You may have heard the term, MVP, or minimum viable product. It’s the idea that you define the least amount of features that accomplish the main goal of the app. That’s close to what we’re doing here, but even easier! Because remember, we’re not making a product per se. It’s something simpler and rougher. It’s home-cooked. Let’s call it a minimum viable meal. That’s your job as a home cook to figure out at this stage.

The main thing is to solve your problem, not some abstract user’s problem.


How to home-cook an app: The How

Determine the easiest way to get to your goal. No need to over-complicate things—unless you enjoy that sort of thing! We are developers after all.

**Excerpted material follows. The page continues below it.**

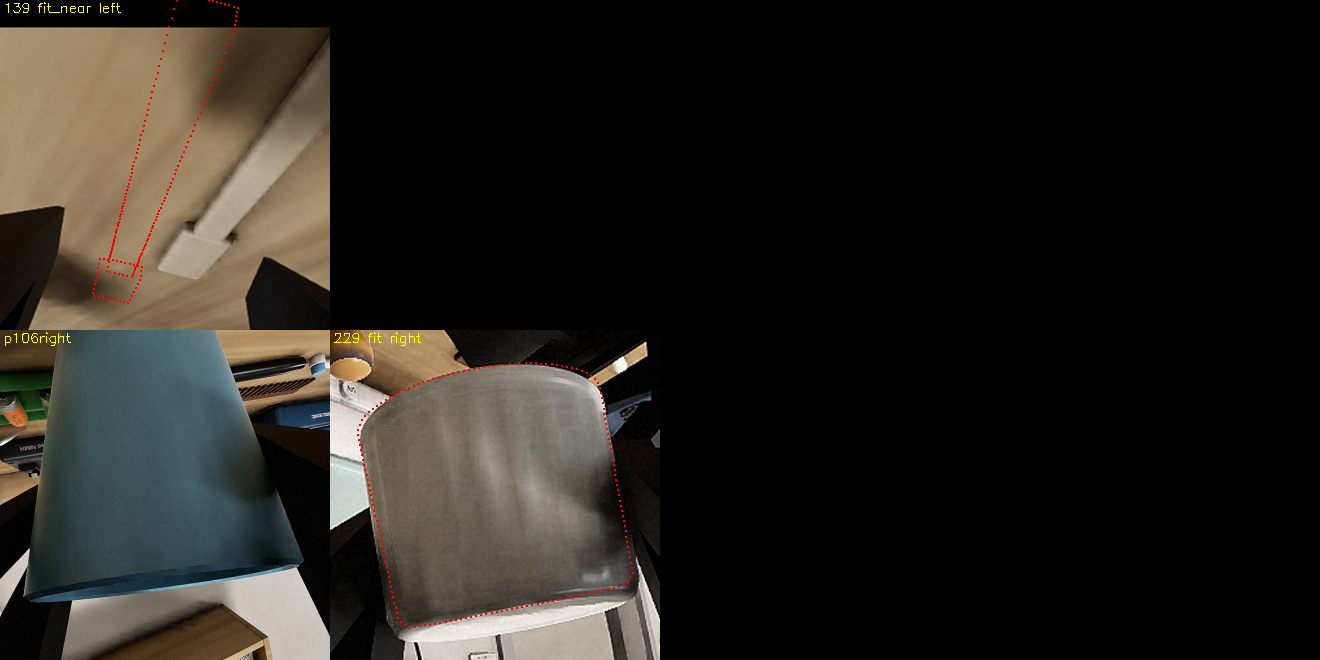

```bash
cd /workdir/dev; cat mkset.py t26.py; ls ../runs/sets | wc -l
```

My advice here is to use what you know. But really you can use whatever technology you want. I don’t care if it’s new and shiny or old and boring. Use jQuery if you want. Or no JavaScript at all. This thing you’re building just needs to work for you so feel free to adopt whatever technical debt you want.

What’s important is that all decisions are in service of getting the thing to work.


How to home-cook an app: Build it!

Even if it’s a larger project, just make small progress toward it. I wrote an article about finishing side projects. Check out the written version of this talk for a link to that.

But TL;DR, small progress adds up. Use your commit history for motivation—it’s an automatic list of everything you have accomplished. If you’ve kept things simple, then hopefully it won’t take too long to knock out the rough draft.

Once you start using it you can take note of any enhancements or bug fixes you need to make.


Go cook up your own apps

Most of the home-cooked apps I’ve made took me a weekend or two. When you strip an app down to its essentials and the only requirements are yours, you have the freedom to hack things together however you see fit.

I think the time investment on these projects was totally worth it. The last example of the timesheet system, in particular, has saved me probably days of time pouring over timesheets.

Hopefully this has you thinking of how to tackle a problem of your own or make a fun thing just for friends or family. Home-cooked apps are fun, useful, and a breath of fresh air.

So, go forth and cook up some of your own!